Outdoormesser im Test: Batoning mit dem Extrema Ratio Selvans

Es wurde einmal wieder Zeit für Anmachholz, und so habe ich heute das Extrema Ratio Selvans zum Batoning herangezogen. Gleich vorweg: das Messer spielt hier ganz weit vorne mit, wenn nicht sogar auf Platz 1. Eines der besten Messer, welches ich jemals in den Händen hatte.

Das Extrema Ratio Selvans ist vor allem auf harte Arbeiten ausgelegt. Die breite und sehr starke Klinge ist natürlich auch für das Spalten von Holz prädestiniert. Etwa 150 Mal habe ich das Messer mit einem Schlagholz auf den Klingenrücken in knochentrockenes Buchenholz getrieben. Besonders die ersten Schläge in die noch starken und sehr großen Buchenholzscheite waren sicher keine einfache Aufgabe. Ein Buchenstück war zudem noch sehr astig.
So sah das Messer nach verrichteter Arbeit aus ( Scheide ohne Vortasche und Beingurt) :

Die Beschichtung hat natürlich etwas gelitten – alles andere wäre auch absolut unmöglich. Nach dem Reinigen sieht das Ganze aber noch besser aus. Die Beschichtung ist außerordentlich stark, abriebfest und noch immer vorhanden. Die Klinge aus Böhler N690 Stahl selbst zeigt keinen noch so kleinsten Ausbruch und bietet sogar noch einen feinen Papierschnitt.

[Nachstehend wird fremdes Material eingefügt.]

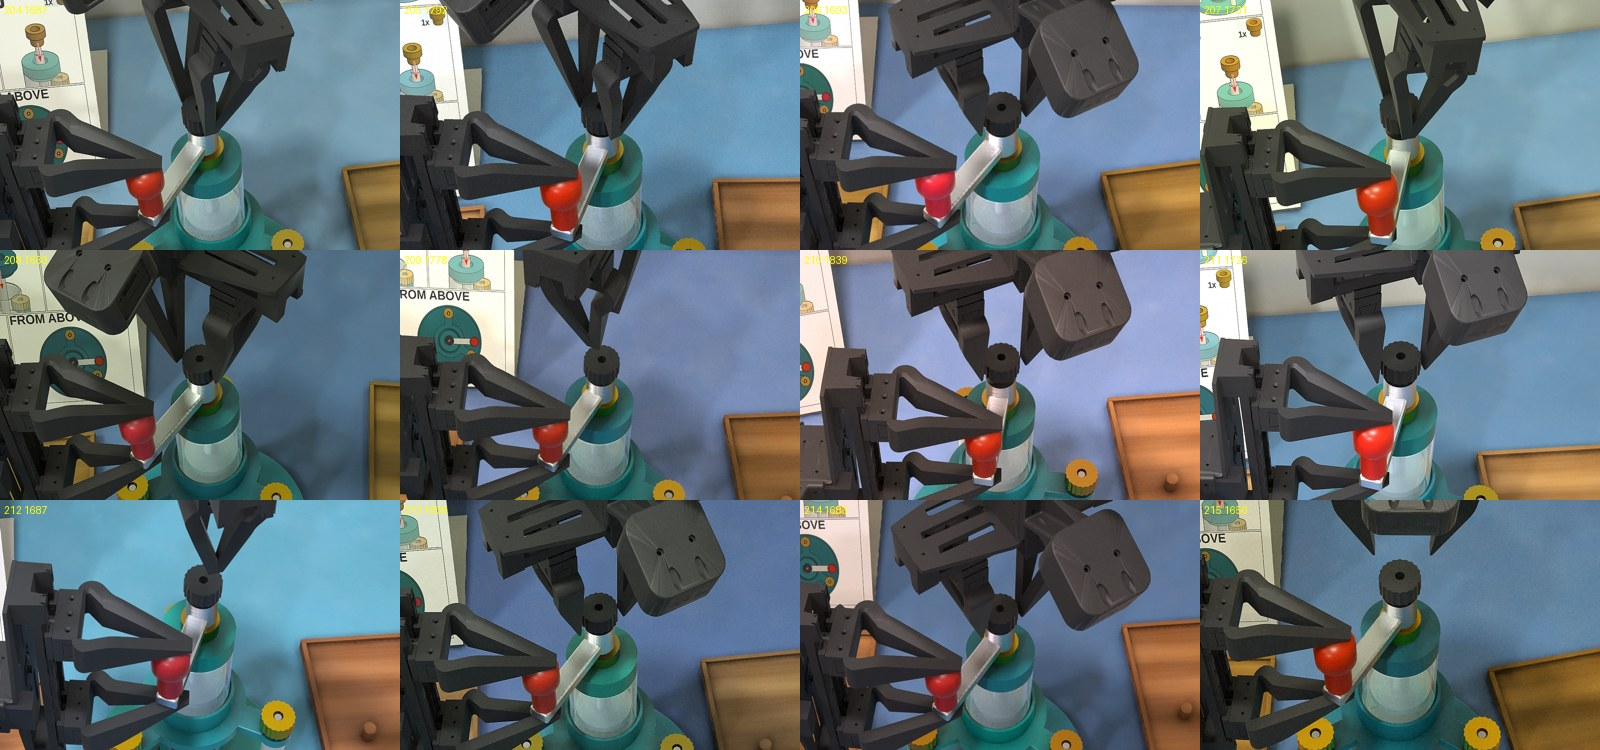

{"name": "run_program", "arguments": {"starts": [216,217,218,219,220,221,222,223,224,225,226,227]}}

Ein wenig Unwohl ist einem schon, wenn man auf den Klingenrücken des Selvans schlägt, denn der stark verjüngte Bereich für einen Feuerstahl ist wirklich nicht sehr kräftig. Der erste Eindruck: da sind Macken – aber weit gefehlt, die hellen Stellen sind lediglich Rückstände vom Schlagholz. Nicht einmal die Beschichtung hat gelitten.


Das Extrema Ratio Selvans ist sicher kein Schnäppchenangebot, aber das Messer ist sein Geld auf jeden Fall wert. Wer einen vielseitigen und „harten Burschen“ sucht, der wird hier fündig und sicher niemals enttäuscht. Daneben lassen sich mit dem Messer natürlich auch feinere Aufgaben erledigen. Der erstklassige Klingenstahl und die fantastische Schnitthaltigkeit machen es möglich.